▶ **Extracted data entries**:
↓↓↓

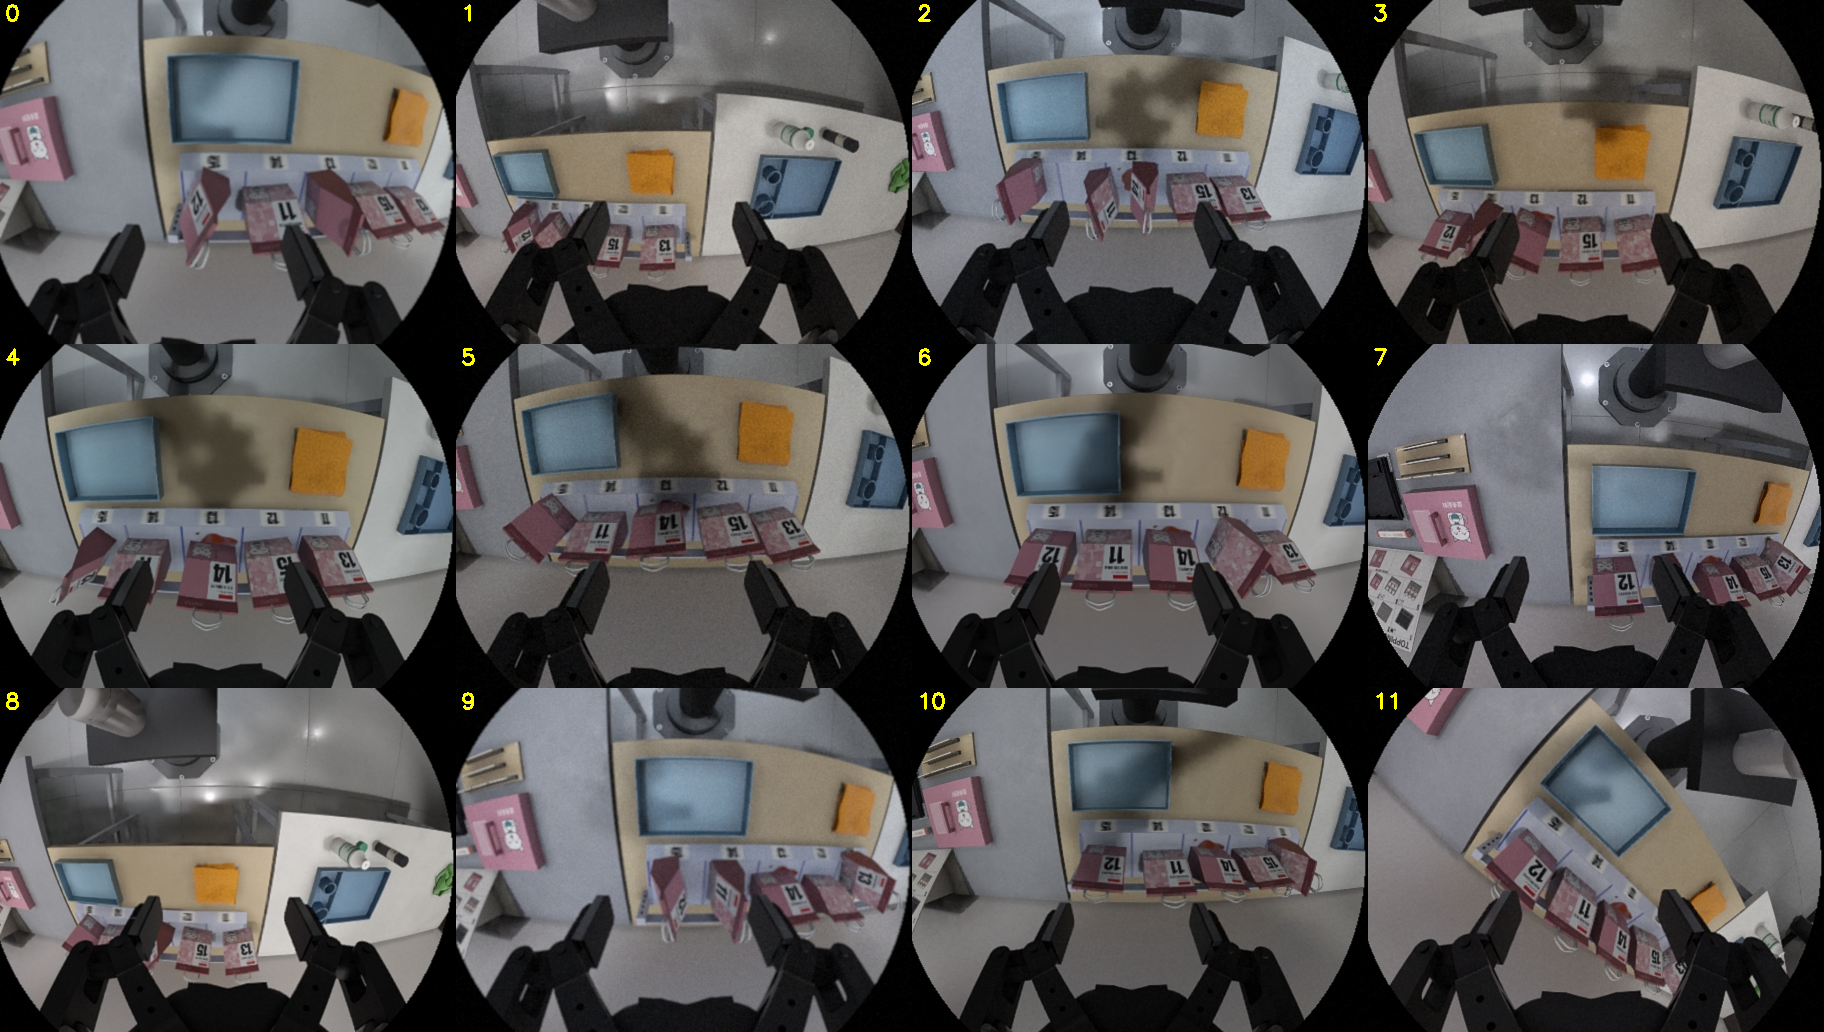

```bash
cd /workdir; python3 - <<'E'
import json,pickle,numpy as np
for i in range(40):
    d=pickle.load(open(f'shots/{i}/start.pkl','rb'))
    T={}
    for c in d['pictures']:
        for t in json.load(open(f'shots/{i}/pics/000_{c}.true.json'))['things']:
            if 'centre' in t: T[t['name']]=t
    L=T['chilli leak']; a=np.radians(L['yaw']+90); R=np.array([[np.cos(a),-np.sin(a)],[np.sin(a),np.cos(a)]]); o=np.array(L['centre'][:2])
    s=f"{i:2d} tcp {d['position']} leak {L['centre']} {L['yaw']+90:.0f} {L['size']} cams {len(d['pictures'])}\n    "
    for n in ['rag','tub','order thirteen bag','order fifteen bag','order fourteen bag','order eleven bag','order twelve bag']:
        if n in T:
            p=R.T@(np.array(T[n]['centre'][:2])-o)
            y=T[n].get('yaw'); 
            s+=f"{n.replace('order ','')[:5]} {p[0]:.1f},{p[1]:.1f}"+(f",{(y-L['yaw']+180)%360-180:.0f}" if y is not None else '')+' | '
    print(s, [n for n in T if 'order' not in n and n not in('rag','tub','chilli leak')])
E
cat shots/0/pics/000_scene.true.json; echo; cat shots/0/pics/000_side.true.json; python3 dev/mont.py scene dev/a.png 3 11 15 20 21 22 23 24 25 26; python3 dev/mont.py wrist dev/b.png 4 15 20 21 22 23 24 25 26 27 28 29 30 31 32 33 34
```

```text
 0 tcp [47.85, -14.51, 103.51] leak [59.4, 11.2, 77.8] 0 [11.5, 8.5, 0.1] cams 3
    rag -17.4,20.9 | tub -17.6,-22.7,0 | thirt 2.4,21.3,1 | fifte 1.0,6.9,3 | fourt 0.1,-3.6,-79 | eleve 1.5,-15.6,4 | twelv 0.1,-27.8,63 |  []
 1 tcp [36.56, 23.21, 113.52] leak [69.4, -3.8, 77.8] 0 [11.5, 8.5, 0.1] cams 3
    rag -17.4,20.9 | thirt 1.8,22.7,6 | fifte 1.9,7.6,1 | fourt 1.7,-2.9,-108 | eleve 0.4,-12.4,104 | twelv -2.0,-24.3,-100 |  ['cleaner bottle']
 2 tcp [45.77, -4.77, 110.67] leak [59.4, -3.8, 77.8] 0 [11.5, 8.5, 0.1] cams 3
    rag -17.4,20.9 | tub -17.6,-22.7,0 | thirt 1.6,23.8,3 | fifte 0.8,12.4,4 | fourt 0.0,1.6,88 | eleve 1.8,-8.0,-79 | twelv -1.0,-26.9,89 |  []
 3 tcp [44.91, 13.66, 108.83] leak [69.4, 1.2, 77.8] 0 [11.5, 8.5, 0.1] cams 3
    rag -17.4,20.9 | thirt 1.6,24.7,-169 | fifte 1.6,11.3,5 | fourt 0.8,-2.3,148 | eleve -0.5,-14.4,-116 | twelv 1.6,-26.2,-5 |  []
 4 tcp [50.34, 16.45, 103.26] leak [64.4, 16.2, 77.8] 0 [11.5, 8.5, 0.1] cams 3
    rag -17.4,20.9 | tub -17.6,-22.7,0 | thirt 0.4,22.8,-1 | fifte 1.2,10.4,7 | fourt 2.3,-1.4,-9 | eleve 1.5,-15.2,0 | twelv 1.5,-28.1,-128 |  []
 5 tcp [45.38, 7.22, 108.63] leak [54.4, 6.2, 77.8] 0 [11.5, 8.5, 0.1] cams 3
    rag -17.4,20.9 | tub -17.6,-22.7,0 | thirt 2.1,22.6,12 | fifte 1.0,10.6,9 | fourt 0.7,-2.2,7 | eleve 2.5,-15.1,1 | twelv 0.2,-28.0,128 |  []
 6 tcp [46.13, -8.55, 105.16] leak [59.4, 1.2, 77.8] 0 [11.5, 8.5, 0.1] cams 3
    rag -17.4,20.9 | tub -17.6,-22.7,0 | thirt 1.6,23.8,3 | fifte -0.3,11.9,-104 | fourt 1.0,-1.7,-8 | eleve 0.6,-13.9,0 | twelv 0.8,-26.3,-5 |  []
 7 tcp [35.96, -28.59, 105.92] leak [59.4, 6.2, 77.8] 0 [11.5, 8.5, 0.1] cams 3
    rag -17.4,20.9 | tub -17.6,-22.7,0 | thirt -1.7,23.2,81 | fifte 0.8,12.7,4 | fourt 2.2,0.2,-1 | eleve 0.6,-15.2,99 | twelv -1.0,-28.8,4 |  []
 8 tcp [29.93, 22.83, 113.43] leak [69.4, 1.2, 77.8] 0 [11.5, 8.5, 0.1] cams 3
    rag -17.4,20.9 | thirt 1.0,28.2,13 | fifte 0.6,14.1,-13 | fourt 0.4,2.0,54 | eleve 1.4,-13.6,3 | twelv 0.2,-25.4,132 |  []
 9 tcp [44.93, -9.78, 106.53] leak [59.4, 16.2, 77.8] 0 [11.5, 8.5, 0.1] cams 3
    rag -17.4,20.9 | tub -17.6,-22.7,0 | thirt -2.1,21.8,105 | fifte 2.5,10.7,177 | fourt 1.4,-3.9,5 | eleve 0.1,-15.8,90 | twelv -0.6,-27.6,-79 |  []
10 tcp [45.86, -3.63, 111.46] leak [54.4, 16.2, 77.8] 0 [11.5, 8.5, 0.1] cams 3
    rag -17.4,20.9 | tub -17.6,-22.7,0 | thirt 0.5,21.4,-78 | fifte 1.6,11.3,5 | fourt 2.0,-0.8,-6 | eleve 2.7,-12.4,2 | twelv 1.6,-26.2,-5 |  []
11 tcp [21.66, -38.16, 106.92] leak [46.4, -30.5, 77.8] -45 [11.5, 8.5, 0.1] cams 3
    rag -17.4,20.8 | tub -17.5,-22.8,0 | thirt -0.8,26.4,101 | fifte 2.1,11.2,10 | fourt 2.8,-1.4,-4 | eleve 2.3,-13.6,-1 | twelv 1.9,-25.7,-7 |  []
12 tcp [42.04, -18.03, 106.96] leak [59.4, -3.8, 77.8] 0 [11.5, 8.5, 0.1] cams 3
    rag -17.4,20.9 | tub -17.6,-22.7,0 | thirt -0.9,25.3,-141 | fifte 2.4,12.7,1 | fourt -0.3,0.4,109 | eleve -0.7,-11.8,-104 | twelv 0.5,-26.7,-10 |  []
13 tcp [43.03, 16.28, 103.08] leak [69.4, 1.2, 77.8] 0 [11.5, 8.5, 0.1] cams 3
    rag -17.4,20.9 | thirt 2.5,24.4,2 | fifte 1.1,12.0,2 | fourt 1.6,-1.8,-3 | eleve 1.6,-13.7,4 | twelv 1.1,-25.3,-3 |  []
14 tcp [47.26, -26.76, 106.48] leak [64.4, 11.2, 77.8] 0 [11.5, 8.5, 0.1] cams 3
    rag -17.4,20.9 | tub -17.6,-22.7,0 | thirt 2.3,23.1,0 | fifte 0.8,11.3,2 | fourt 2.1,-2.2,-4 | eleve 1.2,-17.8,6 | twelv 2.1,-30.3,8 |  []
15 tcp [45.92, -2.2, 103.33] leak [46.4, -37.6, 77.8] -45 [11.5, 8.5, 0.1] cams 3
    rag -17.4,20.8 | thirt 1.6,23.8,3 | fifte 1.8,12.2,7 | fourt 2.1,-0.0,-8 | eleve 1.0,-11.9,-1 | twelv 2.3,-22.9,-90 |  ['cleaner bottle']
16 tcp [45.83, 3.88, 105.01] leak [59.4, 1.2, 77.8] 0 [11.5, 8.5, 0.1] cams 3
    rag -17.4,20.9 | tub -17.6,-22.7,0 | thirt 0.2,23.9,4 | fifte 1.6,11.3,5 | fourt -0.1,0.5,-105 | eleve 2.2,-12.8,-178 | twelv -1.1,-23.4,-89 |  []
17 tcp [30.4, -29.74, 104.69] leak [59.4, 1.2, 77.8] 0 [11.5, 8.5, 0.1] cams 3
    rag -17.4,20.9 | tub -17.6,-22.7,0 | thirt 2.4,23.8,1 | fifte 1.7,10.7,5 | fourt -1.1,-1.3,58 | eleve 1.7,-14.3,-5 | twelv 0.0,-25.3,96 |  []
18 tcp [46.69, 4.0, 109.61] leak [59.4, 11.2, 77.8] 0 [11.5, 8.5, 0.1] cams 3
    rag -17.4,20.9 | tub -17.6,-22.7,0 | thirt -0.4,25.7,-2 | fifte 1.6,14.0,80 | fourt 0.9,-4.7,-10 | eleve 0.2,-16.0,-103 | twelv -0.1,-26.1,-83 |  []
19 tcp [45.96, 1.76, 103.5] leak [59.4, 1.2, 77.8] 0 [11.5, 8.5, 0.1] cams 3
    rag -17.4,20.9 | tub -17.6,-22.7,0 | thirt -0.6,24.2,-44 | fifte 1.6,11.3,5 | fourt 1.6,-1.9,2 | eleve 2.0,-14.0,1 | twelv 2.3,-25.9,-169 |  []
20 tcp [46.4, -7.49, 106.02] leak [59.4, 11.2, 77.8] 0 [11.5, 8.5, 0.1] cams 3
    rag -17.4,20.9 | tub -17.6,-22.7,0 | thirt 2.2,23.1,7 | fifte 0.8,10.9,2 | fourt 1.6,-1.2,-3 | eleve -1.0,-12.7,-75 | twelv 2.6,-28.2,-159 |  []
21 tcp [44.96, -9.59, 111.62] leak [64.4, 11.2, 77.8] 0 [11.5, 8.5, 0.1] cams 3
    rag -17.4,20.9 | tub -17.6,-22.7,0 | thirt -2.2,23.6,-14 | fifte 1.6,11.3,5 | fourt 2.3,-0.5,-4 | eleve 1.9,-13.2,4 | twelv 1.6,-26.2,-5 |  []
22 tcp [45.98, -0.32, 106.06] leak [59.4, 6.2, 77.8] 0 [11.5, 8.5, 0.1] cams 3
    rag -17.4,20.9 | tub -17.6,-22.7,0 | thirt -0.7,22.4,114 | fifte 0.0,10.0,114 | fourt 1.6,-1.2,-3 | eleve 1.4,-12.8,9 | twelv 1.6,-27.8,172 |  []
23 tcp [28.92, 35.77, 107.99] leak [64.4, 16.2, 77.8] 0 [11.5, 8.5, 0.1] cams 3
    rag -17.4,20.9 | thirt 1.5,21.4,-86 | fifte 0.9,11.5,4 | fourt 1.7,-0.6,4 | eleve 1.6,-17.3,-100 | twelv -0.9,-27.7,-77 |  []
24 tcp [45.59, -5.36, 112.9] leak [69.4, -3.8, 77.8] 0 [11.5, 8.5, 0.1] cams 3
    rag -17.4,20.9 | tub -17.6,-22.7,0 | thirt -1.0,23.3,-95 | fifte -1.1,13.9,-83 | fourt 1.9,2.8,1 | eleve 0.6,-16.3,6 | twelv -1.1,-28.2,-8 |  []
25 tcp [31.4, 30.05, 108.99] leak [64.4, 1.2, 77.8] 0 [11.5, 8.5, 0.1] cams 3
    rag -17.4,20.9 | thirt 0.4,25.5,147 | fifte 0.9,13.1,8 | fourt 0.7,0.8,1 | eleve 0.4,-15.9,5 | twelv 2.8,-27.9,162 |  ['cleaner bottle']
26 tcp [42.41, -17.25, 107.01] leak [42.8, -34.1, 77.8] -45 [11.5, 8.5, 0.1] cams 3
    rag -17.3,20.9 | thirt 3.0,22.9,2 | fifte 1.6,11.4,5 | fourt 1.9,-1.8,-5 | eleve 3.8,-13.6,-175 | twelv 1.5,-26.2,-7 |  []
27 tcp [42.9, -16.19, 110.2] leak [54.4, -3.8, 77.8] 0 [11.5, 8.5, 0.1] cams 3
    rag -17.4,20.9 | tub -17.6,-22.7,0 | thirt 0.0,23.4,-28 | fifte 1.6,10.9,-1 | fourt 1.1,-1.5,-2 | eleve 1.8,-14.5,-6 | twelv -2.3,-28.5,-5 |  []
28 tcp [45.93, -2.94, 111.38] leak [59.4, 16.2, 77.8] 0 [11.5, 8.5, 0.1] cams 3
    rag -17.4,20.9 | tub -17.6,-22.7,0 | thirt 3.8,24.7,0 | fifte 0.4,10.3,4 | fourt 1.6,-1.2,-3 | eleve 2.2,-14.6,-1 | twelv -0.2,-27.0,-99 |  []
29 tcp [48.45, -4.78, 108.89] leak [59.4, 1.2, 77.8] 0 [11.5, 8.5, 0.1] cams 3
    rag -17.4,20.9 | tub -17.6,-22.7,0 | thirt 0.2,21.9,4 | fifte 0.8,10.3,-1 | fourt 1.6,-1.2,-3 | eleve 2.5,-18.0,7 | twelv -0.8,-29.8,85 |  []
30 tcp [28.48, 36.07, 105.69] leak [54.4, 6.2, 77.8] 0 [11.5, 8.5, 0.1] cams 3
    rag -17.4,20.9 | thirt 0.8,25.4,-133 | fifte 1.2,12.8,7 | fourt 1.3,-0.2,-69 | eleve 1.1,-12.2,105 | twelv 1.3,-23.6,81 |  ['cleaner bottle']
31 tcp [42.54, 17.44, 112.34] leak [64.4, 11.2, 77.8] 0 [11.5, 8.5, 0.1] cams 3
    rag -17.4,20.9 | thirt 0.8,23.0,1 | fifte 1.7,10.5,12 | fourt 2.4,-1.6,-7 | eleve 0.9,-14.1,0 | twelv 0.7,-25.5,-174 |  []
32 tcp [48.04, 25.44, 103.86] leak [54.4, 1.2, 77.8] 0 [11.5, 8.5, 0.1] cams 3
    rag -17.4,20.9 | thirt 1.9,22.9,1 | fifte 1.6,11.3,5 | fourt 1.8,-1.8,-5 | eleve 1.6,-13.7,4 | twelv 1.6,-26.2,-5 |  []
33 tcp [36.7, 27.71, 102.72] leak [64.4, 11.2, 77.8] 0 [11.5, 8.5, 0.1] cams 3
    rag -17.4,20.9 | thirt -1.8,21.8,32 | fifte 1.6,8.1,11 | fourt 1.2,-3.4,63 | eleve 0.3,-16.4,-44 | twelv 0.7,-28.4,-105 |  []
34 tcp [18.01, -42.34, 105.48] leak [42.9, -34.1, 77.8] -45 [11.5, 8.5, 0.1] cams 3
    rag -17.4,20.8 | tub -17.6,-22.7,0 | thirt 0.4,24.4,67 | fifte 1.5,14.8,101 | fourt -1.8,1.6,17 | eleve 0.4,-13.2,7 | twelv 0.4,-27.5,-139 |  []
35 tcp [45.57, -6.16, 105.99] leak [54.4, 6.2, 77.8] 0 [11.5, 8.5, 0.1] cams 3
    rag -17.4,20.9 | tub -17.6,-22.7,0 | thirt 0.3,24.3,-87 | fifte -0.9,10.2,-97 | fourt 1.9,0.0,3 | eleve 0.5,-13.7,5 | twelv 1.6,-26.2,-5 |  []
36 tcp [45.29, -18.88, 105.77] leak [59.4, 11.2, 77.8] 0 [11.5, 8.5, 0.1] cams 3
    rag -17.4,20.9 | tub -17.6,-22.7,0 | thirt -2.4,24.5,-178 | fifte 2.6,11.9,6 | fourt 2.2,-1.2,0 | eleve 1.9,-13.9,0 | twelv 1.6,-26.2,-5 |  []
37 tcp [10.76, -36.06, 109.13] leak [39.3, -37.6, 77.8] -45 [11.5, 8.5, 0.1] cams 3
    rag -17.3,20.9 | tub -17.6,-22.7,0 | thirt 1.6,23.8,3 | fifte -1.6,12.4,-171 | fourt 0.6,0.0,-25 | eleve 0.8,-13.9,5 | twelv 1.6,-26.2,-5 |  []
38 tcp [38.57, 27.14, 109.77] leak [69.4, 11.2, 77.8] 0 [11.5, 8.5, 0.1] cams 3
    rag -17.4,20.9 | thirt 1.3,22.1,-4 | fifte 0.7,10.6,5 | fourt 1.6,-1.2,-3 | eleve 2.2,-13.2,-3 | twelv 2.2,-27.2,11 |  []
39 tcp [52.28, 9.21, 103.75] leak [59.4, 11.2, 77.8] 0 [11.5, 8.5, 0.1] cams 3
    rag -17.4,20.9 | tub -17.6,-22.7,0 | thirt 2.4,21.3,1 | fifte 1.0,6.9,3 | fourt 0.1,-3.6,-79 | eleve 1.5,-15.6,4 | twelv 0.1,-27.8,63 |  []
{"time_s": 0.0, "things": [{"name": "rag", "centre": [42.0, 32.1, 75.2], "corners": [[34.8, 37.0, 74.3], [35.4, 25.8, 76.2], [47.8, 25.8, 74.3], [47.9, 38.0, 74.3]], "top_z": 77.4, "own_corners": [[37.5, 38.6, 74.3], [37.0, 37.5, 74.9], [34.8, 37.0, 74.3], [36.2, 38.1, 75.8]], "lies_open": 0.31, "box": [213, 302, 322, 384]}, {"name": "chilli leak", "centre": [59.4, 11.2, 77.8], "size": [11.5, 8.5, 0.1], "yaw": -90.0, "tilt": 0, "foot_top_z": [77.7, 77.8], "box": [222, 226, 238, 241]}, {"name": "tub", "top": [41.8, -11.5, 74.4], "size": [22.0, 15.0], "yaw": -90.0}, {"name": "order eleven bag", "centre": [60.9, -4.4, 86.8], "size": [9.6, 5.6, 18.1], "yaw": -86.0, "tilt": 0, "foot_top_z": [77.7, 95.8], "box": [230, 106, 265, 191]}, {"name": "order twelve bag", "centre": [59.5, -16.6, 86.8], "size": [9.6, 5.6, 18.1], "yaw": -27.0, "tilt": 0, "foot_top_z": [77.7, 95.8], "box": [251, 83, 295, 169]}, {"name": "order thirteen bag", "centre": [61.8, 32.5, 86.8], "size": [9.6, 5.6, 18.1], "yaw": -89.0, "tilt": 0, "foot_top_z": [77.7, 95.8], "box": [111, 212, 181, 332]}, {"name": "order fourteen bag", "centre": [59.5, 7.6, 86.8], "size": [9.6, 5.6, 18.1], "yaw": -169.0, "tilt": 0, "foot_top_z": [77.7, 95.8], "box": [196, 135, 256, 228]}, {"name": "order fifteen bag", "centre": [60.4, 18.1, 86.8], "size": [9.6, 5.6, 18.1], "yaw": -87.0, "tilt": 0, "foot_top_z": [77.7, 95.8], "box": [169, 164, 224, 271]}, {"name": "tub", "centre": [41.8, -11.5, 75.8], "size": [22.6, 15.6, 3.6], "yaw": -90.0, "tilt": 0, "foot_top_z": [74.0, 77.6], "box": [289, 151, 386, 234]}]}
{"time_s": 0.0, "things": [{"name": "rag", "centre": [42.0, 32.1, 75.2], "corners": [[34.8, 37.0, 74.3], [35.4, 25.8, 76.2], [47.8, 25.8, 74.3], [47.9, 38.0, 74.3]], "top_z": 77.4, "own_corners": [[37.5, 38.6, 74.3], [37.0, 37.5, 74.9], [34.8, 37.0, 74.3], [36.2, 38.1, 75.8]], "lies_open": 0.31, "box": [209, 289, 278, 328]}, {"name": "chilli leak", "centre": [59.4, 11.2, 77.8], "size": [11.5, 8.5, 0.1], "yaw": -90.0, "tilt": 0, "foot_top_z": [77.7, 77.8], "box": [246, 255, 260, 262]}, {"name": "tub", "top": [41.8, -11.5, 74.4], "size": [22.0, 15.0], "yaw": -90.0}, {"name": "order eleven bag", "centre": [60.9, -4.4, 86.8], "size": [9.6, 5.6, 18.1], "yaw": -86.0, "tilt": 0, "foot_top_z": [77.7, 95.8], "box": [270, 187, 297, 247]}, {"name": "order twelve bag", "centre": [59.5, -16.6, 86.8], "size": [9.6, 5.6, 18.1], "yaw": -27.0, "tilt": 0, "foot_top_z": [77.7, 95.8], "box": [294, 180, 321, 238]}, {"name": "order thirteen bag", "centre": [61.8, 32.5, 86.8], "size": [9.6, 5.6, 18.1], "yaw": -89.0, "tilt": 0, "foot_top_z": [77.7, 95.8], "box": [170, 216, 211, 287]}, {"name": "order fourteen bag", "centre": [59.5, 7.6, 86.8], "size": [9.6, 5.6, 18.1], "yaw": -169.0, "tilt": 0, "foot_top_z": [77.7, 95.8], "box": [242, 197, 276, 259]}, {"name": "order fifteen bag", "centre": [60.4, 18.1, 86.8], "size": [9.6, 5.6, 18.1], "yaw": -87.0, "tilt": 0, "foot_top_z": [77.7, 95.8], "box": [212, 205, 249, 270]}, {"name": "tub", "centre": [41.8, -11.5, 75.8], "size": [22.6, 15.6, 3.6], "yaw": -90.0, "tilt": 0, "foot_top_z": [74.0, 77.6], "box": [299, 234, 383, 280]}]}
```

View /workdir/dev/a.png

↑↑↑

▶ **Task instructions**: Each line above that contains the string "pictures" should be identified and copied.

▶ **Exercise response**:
    for c in d['pictures']:
    s=f"{i:2d} tcp {d['position']} leak {L['centre']} {L['yaw']+90:.0f} {L['size']} cams {len(d['pictures'])}\n    "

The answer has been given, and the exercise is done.